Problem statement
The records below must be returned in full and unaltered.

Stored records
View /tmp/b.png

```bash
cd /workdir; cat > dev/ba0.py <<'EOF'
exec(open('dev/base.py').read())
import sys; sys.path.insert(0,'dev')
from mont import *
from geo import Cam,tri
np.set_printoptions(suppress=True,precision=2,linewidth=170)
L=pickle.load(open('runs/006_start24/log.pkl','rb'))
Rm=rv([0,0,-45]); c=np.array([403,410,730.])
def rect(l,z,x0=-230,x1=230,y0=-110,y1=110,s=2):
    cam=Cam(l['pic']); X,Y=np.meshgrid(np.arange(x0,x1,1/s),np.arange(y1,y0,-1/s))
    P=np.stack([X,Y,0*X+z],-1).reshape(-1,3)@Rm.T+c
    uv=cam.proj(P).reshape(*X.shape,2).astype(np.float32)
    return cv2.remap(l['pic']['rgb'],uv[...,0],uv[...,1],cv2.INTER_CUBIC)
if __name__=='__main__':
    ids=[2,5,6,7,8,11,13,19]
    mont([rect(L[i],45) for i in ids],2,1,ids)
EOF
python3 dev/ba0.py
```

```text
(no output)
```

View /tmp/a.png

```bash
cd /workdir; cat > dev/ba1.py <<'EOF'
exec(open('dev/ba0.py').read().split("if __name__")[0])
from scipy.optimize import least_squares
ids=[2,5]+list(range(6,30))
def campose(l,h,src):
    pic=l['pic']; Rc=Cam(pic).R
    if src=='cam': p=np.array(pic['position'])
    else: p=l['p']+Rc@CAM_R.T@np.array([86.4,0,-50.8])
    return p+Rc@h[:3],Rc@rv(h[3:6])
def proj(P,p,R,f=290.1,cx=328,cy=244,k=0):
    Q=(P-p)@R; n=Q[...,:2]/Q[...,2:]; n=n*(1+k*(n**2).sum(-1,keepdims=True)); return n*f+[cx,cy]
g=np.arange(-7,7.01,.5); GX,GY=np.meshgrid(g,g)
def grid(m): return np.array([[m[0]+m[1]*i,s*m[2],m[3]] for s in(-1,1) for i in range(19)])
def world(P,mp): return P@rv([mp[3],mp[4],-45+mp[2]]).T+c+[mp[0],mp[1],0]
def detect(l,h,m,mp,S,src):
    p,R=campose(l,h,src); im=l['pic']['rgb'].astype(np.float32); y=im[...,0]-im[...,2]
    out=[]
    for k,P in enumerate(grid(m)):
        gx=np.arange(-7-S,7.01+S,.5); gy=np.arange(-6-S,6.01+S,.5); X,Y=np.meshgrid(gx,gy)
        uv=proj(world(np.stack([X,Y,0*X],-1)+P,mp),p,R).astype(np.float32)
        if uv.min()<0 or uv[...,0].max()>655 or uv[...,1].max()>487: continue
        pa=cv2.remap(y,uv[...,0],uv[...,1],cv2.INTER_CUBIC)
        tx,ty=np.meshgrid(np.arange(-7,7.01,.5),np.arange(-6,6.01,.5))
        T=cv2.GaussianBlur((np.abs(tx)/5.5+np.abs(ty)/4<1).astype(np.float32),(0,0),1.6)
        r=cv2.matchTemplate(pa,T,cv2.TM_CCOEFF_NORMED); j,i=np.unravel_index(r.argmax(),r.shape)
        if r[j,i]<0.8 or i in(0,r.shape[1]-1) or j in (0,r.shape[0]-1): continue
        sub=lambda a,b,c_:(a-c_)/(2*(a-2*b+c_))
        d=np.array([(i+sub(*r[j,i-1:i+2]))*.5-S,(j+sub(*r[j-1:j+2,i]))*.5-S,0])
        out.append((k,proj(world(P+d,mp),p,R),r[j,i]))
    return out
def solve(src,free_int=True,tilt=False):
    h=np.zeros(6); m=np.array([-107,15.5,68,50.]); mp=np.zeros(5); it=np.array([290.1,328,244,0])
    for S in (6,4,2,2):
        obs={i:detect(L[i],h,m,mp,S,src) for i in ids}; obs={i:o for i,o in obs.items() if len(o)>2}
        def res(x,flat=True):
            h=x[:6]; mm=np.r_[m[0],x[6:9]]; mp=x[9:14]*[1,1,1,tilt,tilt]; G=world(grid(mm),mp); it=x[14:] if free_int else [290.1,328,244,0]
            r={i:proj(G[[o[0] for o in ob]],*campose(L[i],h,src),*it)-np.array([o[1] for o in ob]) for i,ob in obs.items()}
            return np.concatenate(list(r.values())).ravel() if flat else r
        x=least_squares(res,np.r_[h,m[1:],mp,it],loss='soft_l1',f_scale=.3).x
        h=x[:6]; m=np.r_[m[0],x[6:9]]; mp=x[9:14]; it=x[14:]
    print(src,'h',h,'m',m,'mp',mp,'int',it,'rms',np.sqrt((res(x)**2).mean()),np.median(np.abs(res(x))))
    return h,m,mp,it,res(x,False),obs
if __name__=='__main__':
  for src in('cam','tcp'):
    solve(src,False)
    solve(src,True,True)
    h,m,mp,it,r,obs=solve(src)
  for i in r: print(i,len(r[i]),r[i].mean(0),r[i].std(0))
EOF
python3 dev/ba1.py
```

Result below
View /tmp/b.png

```bash
cd /workdir; cat > dev/ba0.py <<'EOF'
exec(open('dev/base.py').read())
import sys; sys.path.insert(0,'dev')
from mont import *
from geo import Cam,tri
np.set_printoptions(suppress=True,precision=2,linewidth=170)
L=pickle.load(open('runs/006_start24/log.pkl','rb'))
Rm=rv([0,0,-45]); c=np.array([403,410,730.])
def rect(l,z,x0=-230,x1=230,y0=-110,y1=110,s=2):
    cam=Cam(l['pic']); X,Y=np.meshgrid(np.arange(x0,x1,1/s),np.arange(y1,y0,-1/s))
    P=np.stack([X,Y,0*X+z],-1).reshape(-1,3)@Rm.T+c
    uv=cam.proj(P).reshape(*X.shape,2).astype(np.float32)
    return cv2.remap(l['pic']['rgb'],uv[...,0],uv[...,1],cv2.INTER_CUBIC)
if __name__=='__main__':
    ids=[2,5,6,7,8,11,13,19]
    mont([rect(L[i],45) for i in ids],2,1,ids)
EOF
python3 dev/ba0.py
```

```text
(no output)
```

View /tmp/a.png

```bash
cd /workdir; cat > dev/ba1.py <<'EOF'
exec(open('dev/ba0.py').read().split("if __name__")[0])
from scipy.optimize import least_squares
ids=[2,5]+list(range(6,30))
def campose(l,h,src):
    pic=l['pic']; Rc=Cam(pic).R
    if src=='cam': p=np.array(pic['position'])
    else: p=l['p']+Rc@CAM_R.T@np.array([86.4,0,-50.8])
    return p+Rc@h[:3],Rc@rv(h[3:6])
def proj(P,p,R,f=290.1,cx=328,cy=244,k=0):
    Q=(P-p)@R; n=Q[...,:2]/Q[...,2:]; n=n*(1+k*(n**2).sum(-1,keepdims=True)); return n*f+[cx,cy]
g=np.arange(-7,7.01,.5); GX,GY=np.meshgrid(g,g)
def grid(m): return np.array([[m[0]+m[1]*i,s*m[2],m[3]] for s in(-1,1) for i in range(19)])
def world(P,mp): return P@rv([mp[3],mp[4],-45+mp[2]]).T+c+[mp[0],mp[1],0]
def detect(l,h,m,mp,S,src):
    p,R=campose(l,h,src); im=l['pic']['rgb'].astype(np.float32); y=im[...,0]-im[...,2]
    out=[]
    for k,P in enumerate(grid(m)):
        gx=np.arange(-7-S,7.01+S,.5); gy=np.arange(-6-S,6.01+S,.5); X,Y=np.meshgrid(gx,gy)
        uv=proj(world(np.stack([X,Y,0*X],-1)+P,mp),p,R).astype(np.float32)
        if uv.min()<0 or uv[...,0].max()>655 or uv[...,1].max()>487: continue
        pa=cv2.remap(y,uv[...,0],uv[...,1],cv2.INTER_CUBIC)
        tx,ty=np.meshgrid(np.arange(-7,7.01,.5),np.arange(-6,6.01,.5))
        T=cv2.GaussianBlur((np.abs(tx)/5.5+np.abs(ty)/4<1).astype(np.float32),(0,0),1.6)
        r=cv2.matchTemplate(pa,T,cv2.TM_CCOEFF_NORMED); j,i=np.unravel_index(r.argmax(),r.shape)
        if r[j,i]<0.8 or i in(0,r.shape[1]-1) or j in (0,r.shape[0]-1): continue
        sub=lambda a,b,c_:(a-c_)/(2*(a-2*b+c_))
        d=np.array([(i+sub(*r[j,i-1:i+2]))*.5-S,(j+sub(*r[j-1:j+2,i]))*.5-S,0])
        out.append((k,proj(world(P+d,mp),p,R),r[j,i]))
    return out
def solve(src,free_int=True,tilt=False):
    h=np.zeros(6); m=np.array([-107,15.5,68,50.]); mp=np.zeros(5); it=np.array([290.1,328,244,0])
    for S in (6,4,2,2):
        obs={i:detect(L[i],h,m,mp,S,src) for i in ids}; obs={i:o for i,o in obs.items() if len(o)>2}
        def res(x,flat=True):
            h=x[:6]; mm=np.r_[m[0],x[6:9]]; mp=x[9:14]*[1,1,1,tilt,tilt]; G=world(grid(mm),mp); it=x[14:] if free_int else [290.1,328,244,0]
            r={i:proj(G[[o[0] for o in ob]],*campose(L[i],h,src),*it)-np.array([o[1] for o in ob]) for i,ob in obs.items()}
            return np.concatenate(list(r.values())).ravel() if flat else r
        x=least_squares(res,np.r_[h,m[1:],mp,it],loss='soft_l1',f_scale=.3).x
        h=x[:6]; m=np.r_[m[0],x[6:9]]; mp=x[9:14]; it=x[14:]
    print(src,'h',h,'m',m,'mp',mp,'int',it,'rms',np.sqrt((res(x)**2).mean()),np.median(np.abs(res(x))))
    return h,m,mp,it,res(x,False),obs
if __name__=='__main__':
  for src in('cam','tcp'):
    solve(src,False)
    solve(src,True,True)
    h,m,mp,it,r,obs=solve(src)
  for i in r: print(i,len(r[i]),r[i].mean(0),r[i].std(0))
EOF
python3 dev/ba1.py
```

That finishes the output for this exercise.